No I didn't have the issue with the Quad example. Clearing the color to black works without a problem on the cube. I actually tested that earlier: https://github.com/gfx-rs/gfx/issues/3353#issuecomment-683220698. It works as long as all of the R, G, and B values are either 1 or 0.
The quad example seems to work fine with the same clear color as the cube example had:

Ok, thanks. We really really need to reproduce it on the quad example. And also, we need to know precisely what HW and SW is on your platform that reproduces the issue.
And also, we need to know precisely what HW and SW is on your platform that reproduces the issue.
Does this output from the quad demo help?
AdapterInfo { name: "Mesa Intel(R) UHD Graphics (CML GT2)", vendor: 32902, device: 0, device_type: IntegratedGpu }
Memory types: [MemoryType { properties: CPU_VISIBLE | COHERENT | CPU_CACHED, heap_index: 1 }, MemoryType { properties: CPU_VISIBLE | COHERENT, heap_index: 1 }, MemoryType { properties: DEVICE_LOCAL, heap_index: 0 }, MemoryType { properties: DEVICE_LOCAL, heap_index: 0 }]

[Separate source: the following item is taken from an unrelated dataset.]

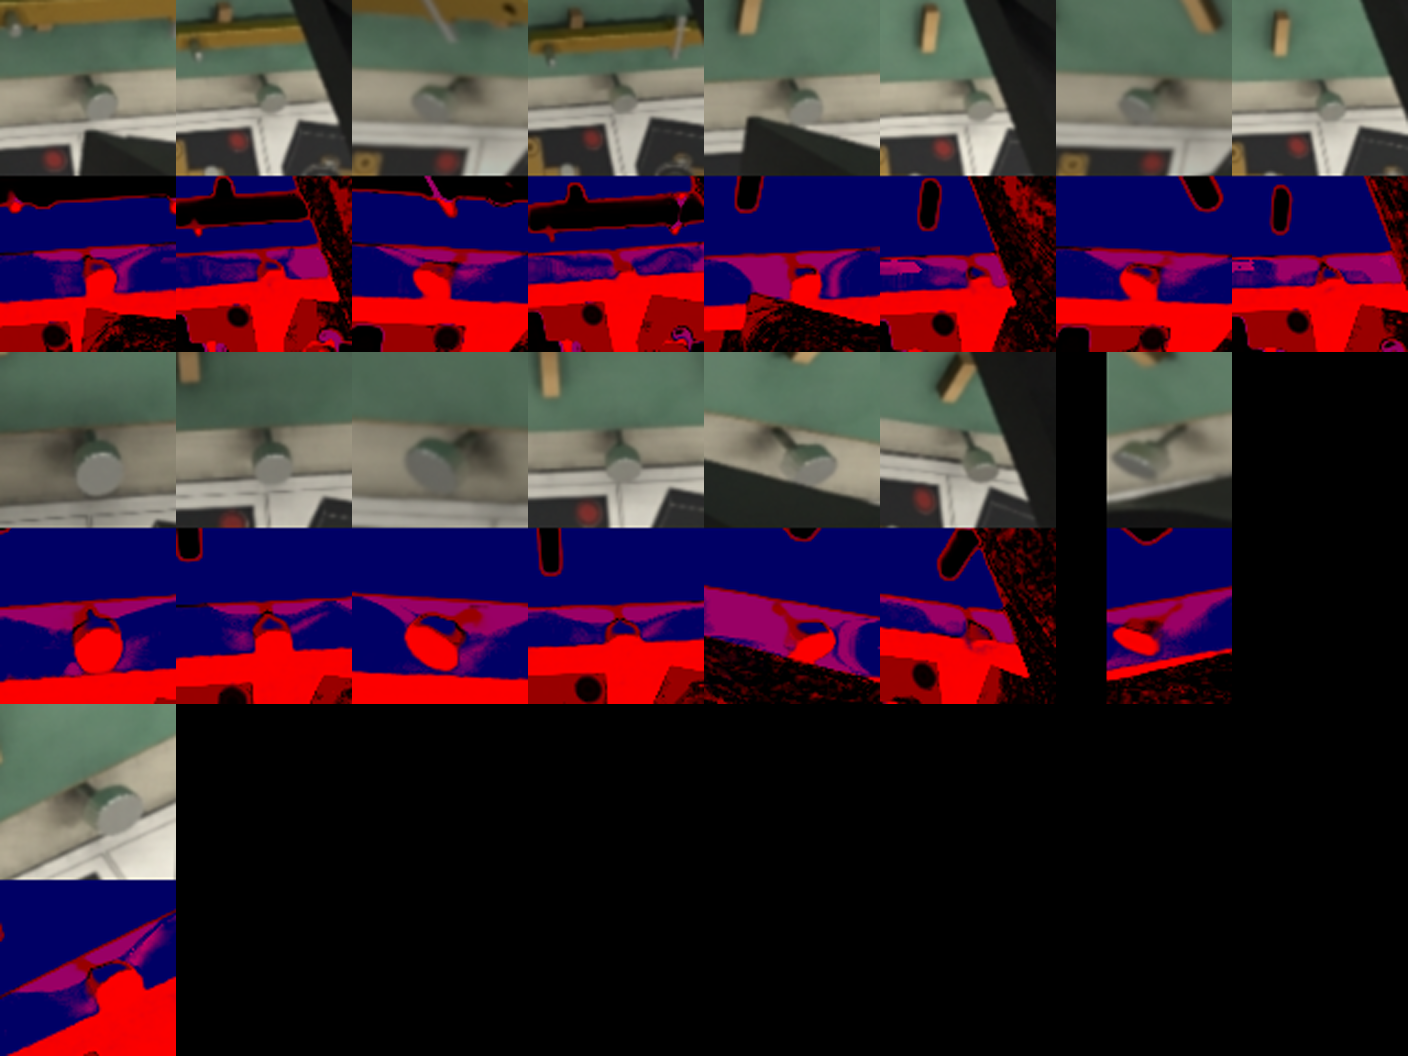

formats: Some([Rgba8Srgb, Bgra8Srgb])
SwapchainConfig { present_mode: FIFO, composite_alpha_mode: OPAQUE, format: Rgba8Srgb, extent: Extent2D { width: 1024, height: 768 }, image_count: 2, image_layers: 1, image_usage: COLOR_ATTACHMENT }
resized to PhysicalSize { width: 1024, height: 768 }
SwapchainConfig { present_mode: FIFO, composite_alpha_mode: OPAQUE, format: Rgba8Srgb, extent: Extent2D { width: 1024, height: 768 }, image_count: 2, image_layers: 1, image_usage: COLOR_ATTACHMENT }
resized to PhysicalSize { width: 1024, height: 798 }
SwapchainConfig { present_mode: FIFO, composite_alpha_mode: OPAQUE, format: Rgba8Srgb, extent: Extent2D { width: 1024, height: 798 }, image_count: 2, image_layers: 1, image_usage: COLOR_ATTACHMENT }
I don't have glxinfo in the container. Do you know what package installs that command?
Here's glxinfo | grep version on the host using the integrated graphics:
server glx version string: 1.4
client glx version string: 1.4
GLX version: 1.4
Max core profile version: 4.6
Max compat profile version: 4.6
Max GLES1 profile version: 1.1
Max GLES[23] profile version: 3.2
OpenGL core profile version string: 4.6 (Core Profile) Mesa 20.0.8
OpenGL core profile shading language version string: 4.60
OpenGL version string: 4.6 (Compatibility Profile) Mesa 20.0.8
OpenGL shading language version string: 4.60
OpenGL ES profile version string: OpenGL ES 3.2 Mesa 20.0.8
OpenGL ES profile shading language version string: OpenGL ES GLSL ES 3.20
GL_EXT_shader_implicit_conversions, GL_EXT_shader_integer_mix,
And here's glxinfo | grep version on the host using the dedicated graphics card ( I haven't been able to run the example on dedicated card yet, I'll have to try installing the packages from this comment https://github.com/gfx-rs/wgpu/issues/450#issuecomment-684778167, but I need to get my system administrator to install those so I can't do it right now ):
server glx version string: 1.4
client glx version string: 1.4
GLX version: 1.4
OpenGL core profile version string: 4.6.0 NVIDIA 440.100
OpenGL core profile shading language version string: 4.60 NVIDIA
OpenGL version string: 4.6.0 NVIDIA 440.100
OpenGL shading language version string: 4.60 NVIDIA
OpenGL ES profile version string: OpenGL ES 3.2 NVIDIA 440.100
OpenGL ES profile shading language version string: OpenGL ES GLSL ES 3.20
GL_EXT_shader_group_vote, GL_EXT_shader_implicit_conversions,
Yes, that's great, thank you!
OK, my admin just installed the missing packages so I could test on the host. There are no jagged edges on the dedicated GPU.